Partypoker was originally created in 2001 by PartyGaming, itself founded a few years earlier in 1997 by American entrepreneur Ruth Parasol. It wasn’t the very first online poker site, but it was among the first. Within a few years it was also the biggest, thanks in large part to aggressive television advertising as the poker boom was taking off.
PartyGaming went public with an IPO on the London Stock Exchange in June 2005, with a valuation of almost $8.5 billion. Its share price surged over 40% in the first month of trading, but disaster struck the following year when George W. Bush signed the UIGEA into law.
While competitors like PokerStars, Full Tilt and UltimateBet elected to continue serving US customers, PartyGaming chose to comply with the law and pull out. Its stock immediately plunged by 60%.
In 2011, PartyGaming merged with Austrian online gambling company bwin Interactive Entertainment to form a new company, Bwin.Party. Bwin had operated a poker room on the Ongame network and migrated its players to partypoker’s network after the merger.
Online gaming giant GVC struck a deal to acquire Bwin.Party in 2015, and the transaction closed in February 2016. Today GVC’s worldwide annual revenues exceed $3 billion, of which partypoker accounts for only a tiny part.

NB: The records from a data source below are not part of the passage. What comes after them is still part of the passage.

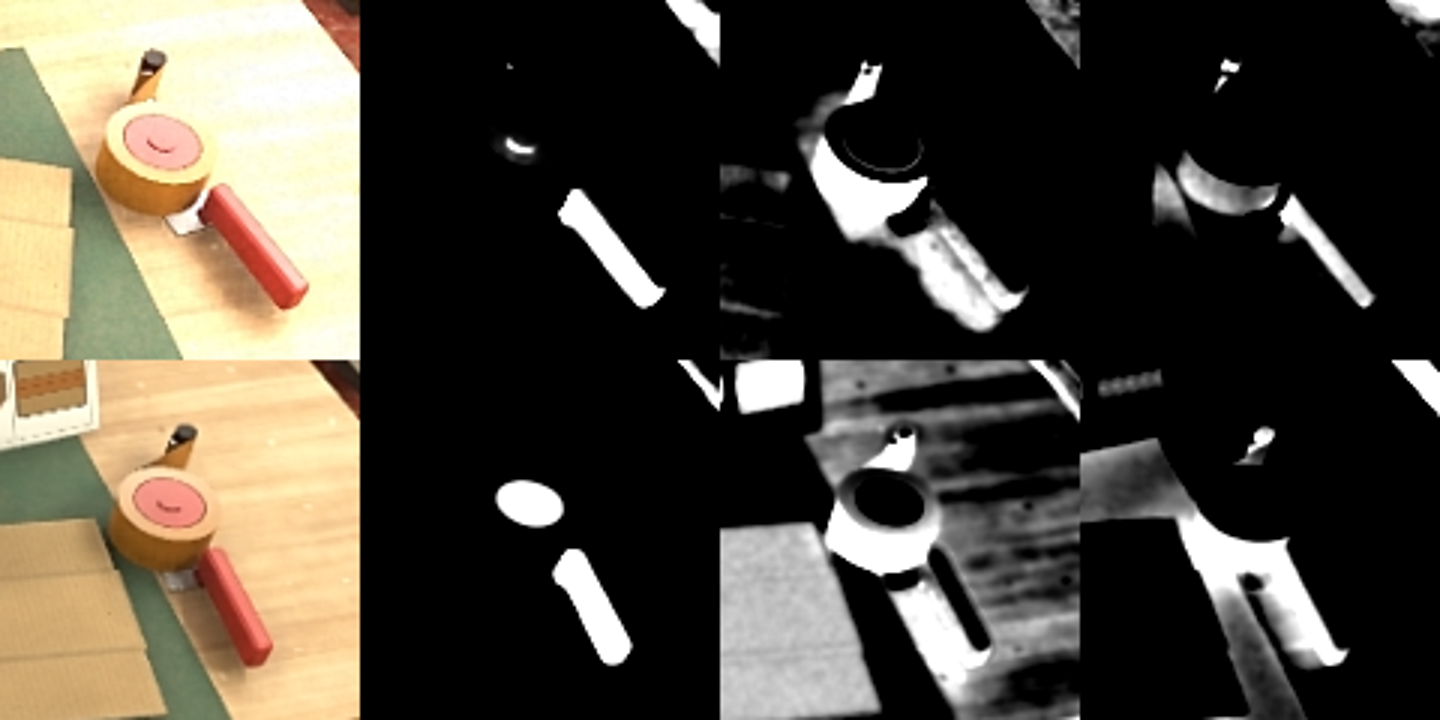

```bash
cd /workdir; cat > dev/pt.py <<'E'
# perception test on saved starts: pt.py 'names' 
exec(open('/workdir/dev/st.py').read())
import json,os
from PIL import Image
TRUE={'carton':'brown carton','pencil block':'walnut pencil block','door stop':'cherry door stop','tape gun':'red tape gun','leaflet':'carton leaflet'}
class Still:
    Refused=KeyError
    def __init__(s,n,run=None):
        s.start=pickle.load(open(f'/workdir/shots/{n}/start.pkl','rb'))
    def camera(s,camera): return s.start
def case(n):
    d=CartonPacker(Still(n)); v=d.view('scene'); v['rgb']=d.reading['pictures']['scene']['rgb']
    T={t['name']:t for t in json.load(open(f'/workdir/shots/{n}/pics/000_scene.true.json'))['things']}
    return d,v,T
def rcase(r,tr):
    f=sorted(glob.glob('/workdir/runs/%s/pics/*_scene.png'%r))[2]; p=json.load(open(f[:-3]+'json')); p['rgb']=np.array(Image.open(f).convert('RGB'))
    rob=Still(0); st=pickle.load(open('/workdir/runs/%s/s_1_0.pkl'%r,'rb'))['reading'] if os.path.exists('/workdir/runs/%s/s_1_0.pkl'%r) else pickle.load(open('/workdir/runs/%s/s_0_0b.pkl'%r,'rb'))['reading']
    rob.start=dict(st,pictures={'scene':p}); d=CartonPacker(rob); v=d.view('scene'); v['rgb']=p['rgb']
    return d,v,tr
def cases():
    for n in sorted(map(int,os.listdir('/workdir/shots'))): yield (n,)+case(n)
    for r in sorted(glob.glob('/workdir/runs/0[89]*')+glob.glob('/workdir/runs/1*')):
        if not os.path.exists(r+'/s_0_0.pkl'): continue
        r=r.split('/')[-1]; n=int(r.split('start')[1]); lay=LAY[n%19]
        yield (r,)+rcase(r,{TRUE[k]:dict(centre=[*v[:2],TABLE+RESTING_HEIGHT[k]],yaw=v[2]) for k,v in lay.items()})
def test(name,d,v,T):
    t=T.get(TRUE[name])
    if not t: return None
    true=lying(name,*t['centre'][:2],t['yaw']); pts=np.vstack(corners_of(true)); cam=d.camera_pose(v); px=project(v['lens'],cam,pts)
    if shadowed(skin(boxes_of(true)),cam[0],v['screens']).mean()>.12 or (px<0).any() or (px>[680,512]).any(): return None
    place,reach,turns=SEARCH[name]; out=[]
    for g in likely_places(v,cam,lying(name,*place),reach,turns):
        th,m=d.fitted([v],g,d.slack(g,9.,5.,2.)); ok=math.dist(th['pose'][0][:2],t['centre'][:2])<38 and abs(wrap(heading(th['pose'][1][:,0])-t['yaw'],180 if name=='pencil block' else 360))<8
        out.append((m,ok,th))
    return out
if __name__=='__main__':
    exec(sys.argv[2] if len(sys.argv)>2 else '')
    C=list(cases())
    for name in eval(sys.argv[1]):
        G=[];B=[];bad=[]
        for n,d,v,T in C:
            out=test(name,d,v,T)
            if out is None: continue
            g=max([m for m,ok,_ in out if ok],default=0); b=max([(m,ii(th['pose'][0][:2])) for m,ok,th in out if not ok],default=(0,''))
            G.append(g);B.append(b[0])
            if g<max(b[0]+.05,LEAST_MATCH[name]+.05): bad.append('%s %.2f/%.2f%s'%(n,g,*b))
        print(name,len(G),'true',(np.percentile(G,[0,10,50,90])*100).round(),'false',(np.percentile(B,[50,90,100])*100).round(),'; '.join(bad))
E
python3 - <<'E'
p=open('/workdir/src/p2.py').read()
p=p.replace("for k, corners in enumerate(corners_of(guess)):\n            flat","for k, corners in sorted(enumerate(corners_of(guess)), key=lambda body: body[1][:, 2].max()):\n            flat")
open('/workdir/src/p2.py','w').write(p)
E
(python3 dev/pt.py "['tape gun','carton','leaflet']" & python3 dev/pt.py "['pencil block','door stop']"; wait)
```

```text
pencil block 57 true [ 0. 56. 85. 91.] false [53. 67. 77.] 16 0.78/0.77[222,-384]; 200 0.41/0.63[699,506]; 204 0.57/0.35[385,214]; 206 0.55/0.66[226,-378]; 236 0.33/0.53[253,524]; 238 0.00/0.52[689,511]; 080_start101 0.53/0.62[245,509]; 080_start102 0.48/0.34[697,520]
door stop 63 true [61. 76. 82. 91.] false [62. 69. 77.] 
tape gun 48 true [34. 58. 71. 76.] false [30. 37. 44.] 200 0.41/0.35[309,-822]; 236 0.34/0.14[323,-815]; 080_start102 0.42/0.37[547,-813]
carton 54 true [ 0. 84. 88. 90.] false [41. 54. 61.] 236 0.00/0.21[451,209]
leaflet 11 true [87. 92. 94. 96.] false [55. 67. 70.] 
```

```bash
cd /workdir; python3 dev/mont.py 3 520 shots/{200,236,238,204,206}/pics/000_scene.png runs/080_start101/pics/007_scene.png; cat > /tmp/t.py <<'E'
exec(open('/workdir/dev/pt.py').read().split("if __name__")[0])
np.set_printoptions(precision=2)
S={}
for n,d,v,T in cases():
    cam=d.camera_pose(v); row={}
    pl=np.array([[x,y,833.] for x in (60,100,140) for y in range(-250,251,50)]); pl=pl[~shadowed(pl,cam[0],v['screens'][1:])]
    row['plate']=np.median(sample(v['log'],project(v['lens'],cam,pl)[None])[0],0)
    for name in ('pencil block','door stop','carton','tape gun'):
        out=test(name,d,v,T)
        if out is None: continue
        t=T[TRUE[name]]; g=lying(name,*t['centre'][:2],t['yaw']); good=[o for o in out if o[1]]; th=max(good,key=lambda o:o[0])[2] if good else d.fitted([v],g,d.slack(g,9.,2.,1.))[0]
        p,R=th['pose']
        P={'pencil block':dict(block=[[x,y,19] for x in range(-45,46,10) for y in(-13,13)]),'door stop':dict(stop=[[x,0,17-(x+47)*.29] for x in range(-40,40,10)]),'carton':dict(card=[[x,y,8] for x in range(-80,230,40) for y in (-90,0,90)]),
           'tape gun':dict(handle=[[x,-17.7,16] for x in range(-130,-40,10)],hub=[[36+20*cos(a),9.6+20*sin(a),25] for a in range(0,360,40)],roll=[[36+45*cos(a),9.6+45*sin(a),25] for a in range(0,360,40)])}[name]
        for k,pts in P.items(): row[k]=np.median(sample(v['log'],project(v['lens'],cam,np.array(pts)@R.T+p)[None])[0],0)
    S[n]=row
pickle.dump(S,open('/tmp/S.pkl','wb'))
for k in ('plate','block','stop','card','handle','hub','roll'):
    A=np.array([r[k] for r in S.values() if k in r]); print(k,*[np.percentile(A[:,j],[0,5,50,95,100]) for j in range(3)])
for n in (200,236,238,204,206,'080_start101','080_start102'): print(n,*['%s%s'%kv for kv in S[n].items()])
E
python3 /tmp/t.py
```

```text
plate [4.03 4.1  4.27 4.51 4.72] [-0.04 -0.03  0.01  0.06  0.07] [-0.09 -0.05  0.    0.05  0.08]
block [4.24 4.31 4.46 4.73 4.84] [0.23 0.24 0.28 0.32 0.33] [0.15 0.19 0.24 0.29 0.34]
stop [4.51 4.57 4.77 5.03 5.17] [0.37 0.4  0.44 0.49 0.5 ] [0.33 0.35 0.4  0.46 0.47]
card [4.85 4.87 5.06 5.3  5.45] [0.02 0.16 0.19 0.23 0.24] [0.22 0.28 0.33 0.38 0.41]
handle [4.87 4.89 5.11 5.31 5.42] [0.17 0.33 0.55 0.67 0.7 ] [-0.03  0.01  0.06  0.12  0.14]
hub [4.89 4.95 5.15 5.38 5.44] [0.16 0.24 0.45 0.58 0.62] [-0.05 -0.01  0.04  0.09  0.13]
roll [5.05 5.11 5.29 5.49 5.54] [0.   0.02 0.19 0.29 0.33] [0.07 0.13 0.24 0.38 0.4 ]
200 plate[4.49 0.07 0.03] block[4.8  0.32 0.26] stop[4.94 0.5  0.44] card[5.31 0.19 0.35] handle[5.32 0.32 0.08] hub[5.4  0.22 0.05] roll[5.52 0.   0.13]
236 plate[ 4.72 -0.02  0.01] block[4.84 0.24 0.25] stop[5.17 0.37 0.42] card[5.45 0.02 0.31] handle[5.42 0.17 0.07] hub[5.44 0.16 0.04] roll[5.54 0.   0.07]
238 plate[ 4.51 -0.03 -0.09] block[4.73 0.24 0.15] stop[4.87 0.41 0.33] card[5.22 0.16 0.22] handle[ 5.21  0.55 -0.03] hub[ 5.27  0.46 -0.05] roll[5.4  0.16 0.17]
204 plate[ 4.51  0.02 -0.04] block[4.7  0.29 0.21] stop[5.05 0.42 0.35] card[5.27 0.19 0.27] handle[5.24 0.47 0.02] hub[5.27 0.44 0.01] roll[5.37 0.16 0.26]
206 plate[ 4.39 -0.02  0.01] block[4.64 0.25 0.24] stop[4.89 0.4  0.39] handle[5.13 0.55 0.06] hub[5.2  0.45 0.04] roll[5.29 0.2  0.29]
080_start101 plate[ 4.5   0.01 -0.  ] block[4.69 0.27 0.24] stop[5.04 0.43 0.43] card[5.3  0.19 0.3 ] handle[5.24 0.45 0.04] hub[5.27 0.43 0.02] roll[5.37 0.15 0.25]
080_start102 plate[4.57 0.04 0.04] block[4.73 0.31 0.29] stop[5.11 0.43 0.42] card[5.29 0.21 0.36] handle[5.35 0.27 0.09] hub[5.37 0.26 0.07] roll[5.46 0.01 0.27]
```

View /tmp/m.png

Partypoker’s current operations span three individual traffic pools:
2001 – Partypoker first opens and accepts US customers, as was the norm at the time.
2006 – With the passage of the UIGEA, partypoker discontinues US operations and loses its status as the world’s largest online poker room.
November 2013 – Online gambling goes live in New Jersey. Partypoker is one of the first two poker rooms to launch.
September 2014 – Partypoker NJ runs its first Garden State Super Series (GSSS), with $1 million in total guarantees.
March 2017 – Partypoker NJ makes huge cuts to GSSS for its sixth installment. Events reduced from 75 to 11, total guarantees from $1.17M to $270,000.
October 2018 – GSSS runs for the last time. Partypoker forced to pay out big overlays, including for the Main Event and High Roller. Series does not return in 2019.
May 2019 – GVC receives license for Nevada operations, including poker.